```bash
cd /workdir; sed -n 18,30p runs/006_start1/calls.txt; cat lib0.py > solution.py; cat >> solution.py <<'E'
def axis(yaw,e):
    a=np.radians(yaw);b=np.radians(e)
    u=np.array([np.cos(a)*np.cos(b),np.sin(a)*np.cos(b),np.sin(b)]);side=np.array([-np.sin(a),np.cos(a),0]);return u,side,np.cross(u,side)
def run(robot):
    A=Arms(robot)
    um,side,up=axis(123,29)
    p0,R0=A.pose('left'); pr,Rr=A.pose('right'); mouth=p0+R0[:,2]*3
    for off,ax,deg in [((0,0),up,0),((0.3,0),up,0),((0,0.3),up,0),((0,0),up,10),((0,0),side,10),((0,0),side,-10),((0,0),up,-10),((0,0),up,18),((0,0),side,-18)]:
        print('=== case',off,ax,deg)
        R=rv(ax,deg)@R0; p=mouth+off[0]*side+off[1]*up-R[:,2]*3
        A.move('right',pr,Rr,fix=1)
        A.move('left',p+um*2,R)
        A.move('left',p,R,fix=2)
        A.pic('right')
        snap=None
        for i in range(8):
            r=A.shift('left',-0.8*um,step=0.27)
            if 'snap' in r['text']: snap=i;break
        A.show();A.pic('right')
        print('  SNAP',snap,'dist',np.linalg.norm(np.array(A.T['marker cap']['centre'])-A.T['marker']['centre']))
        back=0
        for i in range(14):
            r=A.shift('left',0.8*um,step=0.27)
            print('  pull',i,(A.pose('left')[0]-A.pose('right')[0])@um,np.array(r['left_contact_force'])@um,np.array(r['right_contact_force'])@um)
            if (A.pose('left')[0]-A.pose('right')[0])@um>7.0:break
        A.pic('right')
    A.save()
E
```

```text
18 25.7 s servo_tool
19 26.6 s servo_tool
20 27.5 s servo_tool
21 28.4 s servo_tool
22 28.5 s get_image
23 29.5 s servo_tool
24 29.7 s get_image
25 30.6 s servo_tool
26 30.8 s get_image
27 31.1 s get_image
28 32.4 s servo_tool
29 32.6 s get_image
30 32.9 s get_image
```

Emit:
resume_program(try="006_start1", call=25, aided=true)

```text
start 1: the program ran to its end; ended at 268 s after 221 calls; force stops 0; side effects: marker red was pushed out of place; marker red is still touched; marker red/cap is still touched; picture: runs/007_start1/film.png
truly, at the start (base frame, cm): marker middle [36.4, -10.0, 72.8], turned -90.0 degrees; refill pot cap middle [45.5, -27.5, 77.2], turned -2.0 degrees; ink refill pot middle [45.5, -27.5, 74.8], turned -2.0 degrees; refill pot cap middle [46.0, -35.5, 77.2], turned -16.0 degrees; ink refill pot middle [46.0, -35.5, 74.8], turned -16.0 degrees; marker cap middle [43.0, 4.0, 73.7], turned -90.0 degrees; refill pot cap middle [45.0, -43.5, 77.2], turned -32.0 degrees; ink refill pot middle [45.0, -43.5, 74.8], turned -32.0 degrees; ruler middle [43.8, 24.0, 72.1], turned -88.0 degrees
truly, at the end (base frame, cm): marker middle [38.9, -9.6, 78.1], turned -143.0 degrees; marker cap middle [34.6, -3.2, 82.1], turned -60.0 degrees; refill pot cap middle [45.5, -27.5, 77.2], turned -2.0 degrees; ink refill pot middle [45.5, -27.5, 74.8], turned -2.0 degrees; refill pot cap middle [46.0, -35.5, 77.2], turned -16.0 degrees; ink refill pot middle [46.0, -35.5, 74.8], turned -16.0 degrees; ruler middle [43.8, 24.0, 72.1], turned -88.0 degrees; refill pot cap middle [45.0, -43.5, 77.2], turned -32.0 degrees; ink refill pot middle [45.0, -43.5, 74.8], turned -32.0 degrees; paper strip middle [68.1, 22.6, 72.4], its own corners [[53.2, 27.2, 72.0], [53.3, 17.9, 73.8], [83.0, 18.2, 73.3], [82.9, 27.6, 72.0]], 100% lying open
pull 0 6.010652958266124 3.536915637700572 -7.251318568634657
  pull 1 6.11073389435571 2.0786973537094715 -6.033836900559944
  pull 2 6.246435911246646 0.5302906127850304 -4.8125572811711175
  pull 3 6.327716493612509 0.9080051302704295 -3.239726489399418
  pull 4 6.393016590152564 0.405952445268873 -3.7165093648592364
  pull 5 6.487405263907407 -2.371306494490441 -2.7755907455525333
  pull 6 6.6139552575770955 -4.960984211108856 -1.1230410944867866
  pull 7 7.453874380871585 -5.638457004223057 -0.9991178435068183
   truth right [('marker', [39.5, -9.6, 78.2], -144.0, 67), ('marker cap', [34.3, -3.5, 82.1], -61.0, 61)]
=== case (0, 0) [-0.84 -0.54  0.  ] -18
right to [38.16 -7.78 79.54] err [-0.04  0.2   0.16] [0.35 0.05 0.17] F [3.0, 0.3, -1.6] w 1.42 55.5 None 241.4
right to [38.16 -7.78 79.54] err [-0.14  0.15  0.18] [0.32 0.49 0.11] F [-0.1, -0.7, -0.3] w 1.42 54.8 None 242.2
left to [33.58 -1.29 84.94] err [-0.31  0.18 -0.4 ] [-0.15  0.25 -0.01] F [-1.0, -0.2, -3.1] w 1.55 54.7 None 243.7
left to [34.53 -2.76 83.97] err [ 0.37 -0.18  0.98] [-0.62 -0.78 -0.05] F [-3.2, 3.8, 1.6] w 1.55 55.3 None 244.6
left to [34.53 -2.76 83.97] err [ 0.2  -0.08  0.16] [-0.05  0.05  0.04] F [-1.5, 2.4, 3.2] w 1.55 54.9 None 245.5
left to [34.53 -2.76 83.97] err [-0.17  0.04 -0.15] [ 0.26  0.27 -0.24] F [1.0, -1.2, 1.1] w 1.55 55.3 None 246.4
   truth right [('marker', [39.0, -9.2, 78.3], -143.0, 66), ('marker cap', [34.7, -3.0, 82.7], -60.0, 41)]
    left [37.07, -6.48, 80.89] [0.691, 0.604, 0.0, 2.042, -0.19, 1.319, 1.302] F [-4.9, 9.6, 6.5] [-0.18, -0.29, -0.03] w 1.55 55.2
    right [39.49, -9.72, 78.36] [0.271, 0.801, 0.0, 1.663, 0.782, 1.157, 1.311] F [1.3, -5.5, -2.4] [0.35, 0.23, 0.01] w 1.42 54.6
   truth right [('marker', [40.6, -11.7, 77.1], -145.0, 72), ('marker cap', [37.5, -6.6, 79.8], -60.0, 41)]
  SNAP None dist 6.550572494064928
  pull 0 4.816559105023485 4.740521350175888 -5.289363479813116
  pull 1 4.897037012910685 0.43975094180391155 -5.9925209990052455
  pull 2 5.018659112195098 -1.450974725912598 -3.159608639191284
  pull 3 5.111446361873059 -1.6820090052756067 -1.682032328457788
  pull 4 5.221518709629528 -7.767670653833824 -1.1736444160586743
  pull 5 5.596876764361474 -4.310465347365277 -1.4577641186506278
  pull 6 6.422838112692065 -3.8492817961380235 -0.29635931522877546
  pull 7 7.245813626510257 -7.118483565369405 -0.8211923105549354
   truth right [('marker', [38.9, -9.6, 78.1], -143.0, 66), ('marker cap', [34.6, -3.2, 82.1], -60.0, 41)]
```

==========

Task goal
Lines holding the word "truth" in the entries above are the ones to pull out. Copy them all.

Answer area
   truth right [('marker', [39.5, -9.6, 78.2], -144.0, 67), ('marker cap', [34.3, -3.5, 82.1], -61.0, 61)]
   truth right [('marker', [39.0, -9.2, 78.3], -143.0, 66), ('marker cap', [34.7, -3.0, 82.7], -60.0, 41)]
   truth right [('marker', [40.6, -11.7, 77.1], -145.0, 72), ('marker cap', [37.5, -6.6, 79.8], -60.0, 41)]
   truth right [('marker', [38.9, -9.6, 78.1], -143.0, 66), ('marker cap', [34.6, -3.2, 82.1], -60.0, 41)]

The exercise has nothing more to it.